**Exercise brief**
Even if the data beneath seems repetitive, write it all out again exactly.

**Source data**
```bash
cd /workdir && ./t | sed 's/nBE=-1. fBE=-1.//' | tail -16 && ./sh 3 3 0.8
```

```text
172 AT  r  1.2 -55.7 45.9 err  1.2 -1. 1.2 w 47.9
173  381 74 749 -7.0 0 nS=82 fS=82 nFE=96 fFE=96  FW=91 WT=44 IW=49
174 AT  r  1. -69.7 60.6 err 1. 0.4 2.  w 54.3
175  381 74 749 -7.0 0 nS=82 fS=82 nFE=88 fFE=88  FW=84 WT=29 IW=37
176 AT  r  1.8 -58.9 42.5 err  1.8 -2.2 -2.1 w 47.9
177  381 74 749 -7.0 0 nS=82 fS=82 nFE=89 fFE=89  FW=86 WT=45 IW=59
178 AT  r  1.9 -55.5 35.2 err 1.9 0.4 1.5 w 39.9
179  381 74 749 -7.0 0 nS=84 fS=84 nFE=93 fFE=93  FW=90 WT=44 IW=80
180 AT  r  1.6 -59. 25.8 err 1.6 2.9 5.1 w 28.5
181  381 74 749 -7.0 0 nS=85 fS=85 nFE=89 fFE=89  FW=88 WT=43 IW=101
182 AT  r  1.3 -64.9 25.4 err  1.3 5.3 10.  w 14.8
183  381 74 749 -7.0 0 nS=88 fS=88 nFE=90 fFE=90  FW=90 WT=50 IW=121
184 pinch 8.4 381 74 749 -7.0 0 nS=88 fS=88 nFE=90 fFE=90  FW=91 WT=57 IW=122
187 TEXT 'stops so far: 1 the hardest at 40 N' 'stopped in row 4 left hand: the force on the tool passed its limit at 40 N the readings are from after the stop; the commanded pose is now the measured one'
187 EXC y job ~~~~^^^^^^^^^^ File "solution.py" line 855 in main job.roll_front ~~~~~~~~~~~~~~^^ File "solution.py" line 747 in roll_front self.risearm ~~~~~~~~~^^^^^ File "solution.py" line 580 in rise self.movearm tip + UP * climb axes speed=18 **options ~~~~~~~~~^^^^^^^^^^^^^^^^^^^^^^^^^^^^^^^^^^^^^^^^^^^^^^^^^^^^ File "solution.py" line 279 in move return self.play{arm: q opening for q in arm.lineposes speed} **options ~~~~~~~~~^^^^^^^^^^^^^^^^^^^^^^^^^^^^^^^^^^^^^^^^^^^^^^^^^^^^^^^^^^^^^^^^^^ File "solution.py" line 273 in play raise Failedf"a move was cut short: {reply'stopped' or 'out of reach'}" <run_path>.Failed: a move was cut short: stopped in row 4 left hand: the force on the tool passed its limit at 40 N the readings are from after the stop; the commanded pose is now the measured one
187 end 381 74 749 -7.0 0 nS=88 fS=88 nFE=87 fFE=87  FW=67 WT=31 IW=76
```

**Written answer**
```bash
cd /workdir && ./t | sed 's/nBE=-1. fBE=-1.//' | tail -16 && ./sh 3 3 0.8
```

```text
172 AT  r  1.2 -55.7 45.9 err  1.2 -1. 1.2 w 47.9
173  381 74 749 -7.0 0 nS=82 fS=82 nFE=96 fFE=96  FW=91 WT=44 IW=49
174 AT  r  1. -69.7 60.6 err 1. 0.4 2.  w 54.3
175  381 74 749 -7.0 0 nS=82 fS=82 nFE=88 fFE=88  FW=84 WT=29 IW=37
176 AT  r  1.8 -58.9 42.5 err  1.8 -2.2 -2.1 w 47.9
177  381 74 749 -7.0 0 nS=82 fS=82 nFE=89 fFE=89  FW=86 WT=45 IW=59
178 AT  r  1.9 -55.5 35.2 err 1.9 0.4 1.5 w 39.9
179  381 74 749 -7.0 0 nS=84 fS=84 nFE=93 fFE=93  FW=90 WT=44 IW=80
180 AT  r  1.6 -59. 25.8 err 1.6 2.9 5.1 w 28.5
181  381 74 749 -7.0 0 nS=85 fS=85 nFE=89 fFE=89  FW=88 WT=43 IW=101
182 AT  r  1.3 -64.9 25.4 err  1.3 5.3 10.  w 14.8
183  381 74 749 -7.0 0 nS=88 fS=88 nFE=90 fFE=90  FW=90 WT=50 IW=121
184 pinch 8.4 381 74 749 -7.0 0 nS=88 fS=88 nFE=90 fFE=90  FW=91 WT=57 IW=122
187 TEXT 'stops so far: 1 the hardest at 40 N' 'stopped in row 4 left hand: the force on the tool passed its limit at 40 N the readings are from after the stop; the commanded pose is now the measured one'
187 EXC y job ~~~~^^^^^^^^^^ File "solution.py" line 855 in main job.roll_front ~~~~~~~~~~~~~~^^ File "solution.py" line 747 in roll_front self.risearm ~~~~~~~~~^^^^^ File "solution.py" line 580 in rise self.movearm tip + UP * climb axes speed=18 **options ~~~~~~~~~^^^^^^^^^^^^^^^^^^^^^^^^^^^^^^^^^^^^^^^^^^^^^^^^^^^^ File "solution.py" line 279 in move return self.play{arm: q opening for q in arm.lineposes speed} **options ~~~~~~~~~^^^^^^^^^^^^^^^^^^^^^^^^^^^^^^^^^^^^^^^^^^^^^^^^^^^^^^^^^^^^^^^^^^ File "solution.py" line 273 in play raise Failedf"a move was cut short: {reply'stopped' or 'out of reach'}" <run_path>.Failed: a move was cut short: stopped in row 4 left hand: the force on the tool passed its limit at 40 N the readings are from after the stop; the commanded pose is now the measured one
187 end 381 74 749 -7.0 0 nS=88 fS=88 nFE=87 fFE=87  FW=67 WT=31 IW=76
```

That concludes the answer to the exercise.